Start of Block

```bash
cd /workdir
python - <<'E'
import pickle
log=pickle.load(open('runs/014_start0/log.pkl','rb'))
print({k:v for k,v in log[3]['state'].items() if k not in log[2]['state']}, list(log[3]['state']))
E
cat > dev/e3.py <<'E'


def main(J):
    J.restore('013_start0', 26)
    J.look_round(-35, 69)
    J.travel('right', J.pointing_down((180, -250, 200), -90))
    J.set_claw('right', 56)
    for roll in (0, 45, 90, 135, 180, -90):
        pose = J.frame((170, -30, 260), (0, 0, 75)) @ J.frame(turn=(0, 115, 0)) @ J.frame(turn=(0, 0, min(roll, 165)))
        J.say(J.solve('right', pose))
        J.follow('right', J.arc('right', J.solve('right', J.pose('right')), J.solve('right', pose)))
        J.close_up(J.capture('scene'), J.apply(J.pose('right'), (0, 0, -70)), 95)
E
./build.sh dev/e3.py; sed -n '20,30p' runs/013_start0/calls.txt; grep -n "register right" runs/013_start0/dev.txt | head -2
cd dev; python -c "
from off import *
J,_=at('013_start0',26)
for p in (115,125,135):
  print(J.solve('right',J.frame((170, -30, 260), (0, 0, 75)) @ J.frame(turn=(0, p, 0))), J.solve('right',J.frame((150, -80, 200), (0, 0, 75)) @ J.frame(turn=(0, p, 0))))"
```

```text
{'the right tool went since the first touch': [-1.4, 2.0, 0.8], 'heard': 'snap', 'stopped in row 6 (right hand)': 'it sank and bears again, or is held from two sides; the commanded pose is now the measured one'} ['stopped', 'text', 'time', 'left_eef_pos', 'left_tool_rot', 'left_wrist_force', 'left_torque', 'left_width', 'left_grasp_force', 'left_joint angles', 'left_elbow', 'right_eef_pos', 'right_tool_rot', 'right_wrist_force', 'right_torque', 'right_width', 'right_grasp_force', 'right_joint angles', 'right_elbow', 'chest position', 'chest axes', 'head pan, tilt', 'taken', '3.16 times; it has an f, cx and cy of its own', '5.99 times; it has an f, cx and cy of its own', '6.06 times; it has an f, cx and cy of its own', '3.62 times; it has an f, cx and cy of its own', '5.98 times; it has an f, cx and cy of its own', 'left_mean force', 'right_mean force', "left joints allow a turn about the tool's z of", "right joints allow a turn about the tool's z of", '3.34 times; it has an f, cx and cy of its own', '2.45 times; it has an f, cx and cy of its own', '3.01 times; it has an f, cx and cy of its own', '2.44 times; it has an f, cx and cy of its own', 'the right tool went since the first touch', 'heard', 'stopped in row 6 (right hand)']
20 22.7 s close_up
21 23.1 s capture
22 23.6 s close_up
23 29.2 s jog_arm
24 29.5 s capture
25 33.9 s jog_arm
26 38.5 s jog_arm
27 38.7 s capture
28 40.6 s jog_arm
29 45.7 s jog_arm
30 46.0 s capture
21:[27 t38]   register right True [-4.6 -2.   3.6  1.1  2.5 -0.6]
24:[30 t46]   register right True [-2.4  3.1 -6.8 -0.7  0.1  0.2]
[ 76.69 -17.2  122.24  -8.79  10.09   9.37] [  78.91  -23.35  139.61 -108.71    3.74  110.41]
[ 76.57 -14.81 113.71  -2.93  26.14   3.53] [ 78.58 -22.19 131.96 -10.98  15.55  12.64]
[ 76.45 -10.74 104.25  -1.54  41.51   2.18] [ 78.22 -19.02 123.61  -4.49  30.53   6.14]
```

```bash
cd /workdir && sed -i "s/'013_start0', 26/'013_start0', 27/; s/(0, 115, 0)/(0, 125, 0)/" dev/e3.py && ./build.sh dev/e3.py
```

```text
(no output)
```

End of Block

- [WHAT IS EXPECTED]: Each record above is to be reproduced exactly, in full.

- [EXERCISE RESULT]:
```bash
cd /workdir
python - <<'E'
import pickle
log=pickle.load(open('runs/014_start0/log.pkl','rb'))
print({k:v for k,v in log[3]['state'].items() if k not in log[2]['state']}, list(log[3]['state']))
E
cat > dev/e3.py <<'E'


def main(J):
    J.restore('013_start0', 26)
    J.look_round(-35, 69)
    J.travel('right', J.pointing_down((180, -250, 200), -90))
    J.set_claw('right', 56)
    for roll in (0, 45, 90, 135, 180, -90):
        pose = J.frame((170, -30, 260), (0, 0, 75)) @ J.frame(turn=(0, 115, 0)) @ J.frame(turn=(0, 0, min(roll, 165)))
        J.say(J.solve('right', pose))
        J.follow('right', J.arc('right', J.solve('right', J.pose('right')), J.solve('right', pose)))
        J.close_up(J.capture('scene'), J.apply(J.pose('right'), (0, 0, -70)), 95)
E
./build.sh dev/e3.py; sed -n '20,30p' runs/013_start0/calls.txt; grep -n "register right" runs/013_start0/dev.txt | head -2
cd dev; python -c "
from off import *
J,_=at('013_start0',26)
for p in (115,125,135):
  print(J.solve('right',J.frame((170, -30, 260), (0, 0, 75)) @ J.frame(turn=(0, p, 0))), J.solve('right',J.frame((150, -80, 200), (0, 0, 75)) @ J.frame(turn=(0, p, 0))))"
```

```text
{'the right tool went since the first touch': [-1.4, 2.0, 0.8], 'heard': 'snap', 'stopped in row 6 (right hand)': 'it sank and bears again, or is held from two sides; the commanded pose is now the measured one'} ['stopped', 'text', 'time', 'left_eef_pos', 'left_tool_rot', 'left_wrist_force', 'left_torque', 'left_width', 'left_grasp_force', 'left_joint angles', 'left_elbow', 'right_eef_pos', 'right_tool_rot', 'right_wrist_force', 'right_torque', 'right_width', 'right_grasp_force', 'right_joint angles', 'right_elbow', 'chest position', 'chest axes', 'head pan, tilt', 'taken', '3.16 times; it has an f, cx and cy of its own', '5.99 times; it has an f, cx and cy of its own', '6.06 times; it has an f, cx and cy of its own', '3.62 times; it has an f, cx and cy of its own', '5.98 times; it has an f, cx and cy of its own', 'left_mean force', 'right_mean force', "left joints allow a turn about the tool's z of", "right joints allow a turn about the tool's z of", '3.34 times; it has an f, cx and cy of its own', '2.45 times; it has an f, cx and cy of its own', '3.01 times; it has an f, cx and cy of its own', '2.44 times; it has an f, cx and cy of its own', 'the right tool went since the first touch', 'heard', 'stopped in row 6 (right hand)']
20 22.7 s close_up
21 23.1 s capture
22 23.6 s close_up
23 29.2 s jog_arm
24 29.5 s capture
25 33.9 s jog_arm
26 38.5 s jog_arm
27 38.7 s capture
28 40.6 s jog_arm
29 45.7 s jog_arm
30 46.0 s capture
21:[27 t38]   register right True [-4.6 -2.   3.6  1.1  2.5 -0.6]
24:[30 t46]   register right True [-2.4  3.1 -6.8 -0.7  0.1  0.2]
[ 76.69 -17.2  122.24  -8.79  10.09   9.37] [  78.91  -23.35  139.61 -108.71    3.74  110.41]
[ 76.57 -14.81 113.71  -2.93  26.14   3.53] [ 78.58 -22.19 131.96 -10.98  15.55  12.64]
[ 76.45 -10.74 104.25  -1.54  41.51   2.18] [ 78.22 -19.02 123.61  -4.49  30.53   6.14]
```

```bash
cd /workdir && sed -i "s/'013_start0', 26/'013_start0', 27/; s/(0, 115, 0)/(0, 125, 0)/" dev/e3.py && ./build.sh dev/e3.py
```

```text
(no output)
```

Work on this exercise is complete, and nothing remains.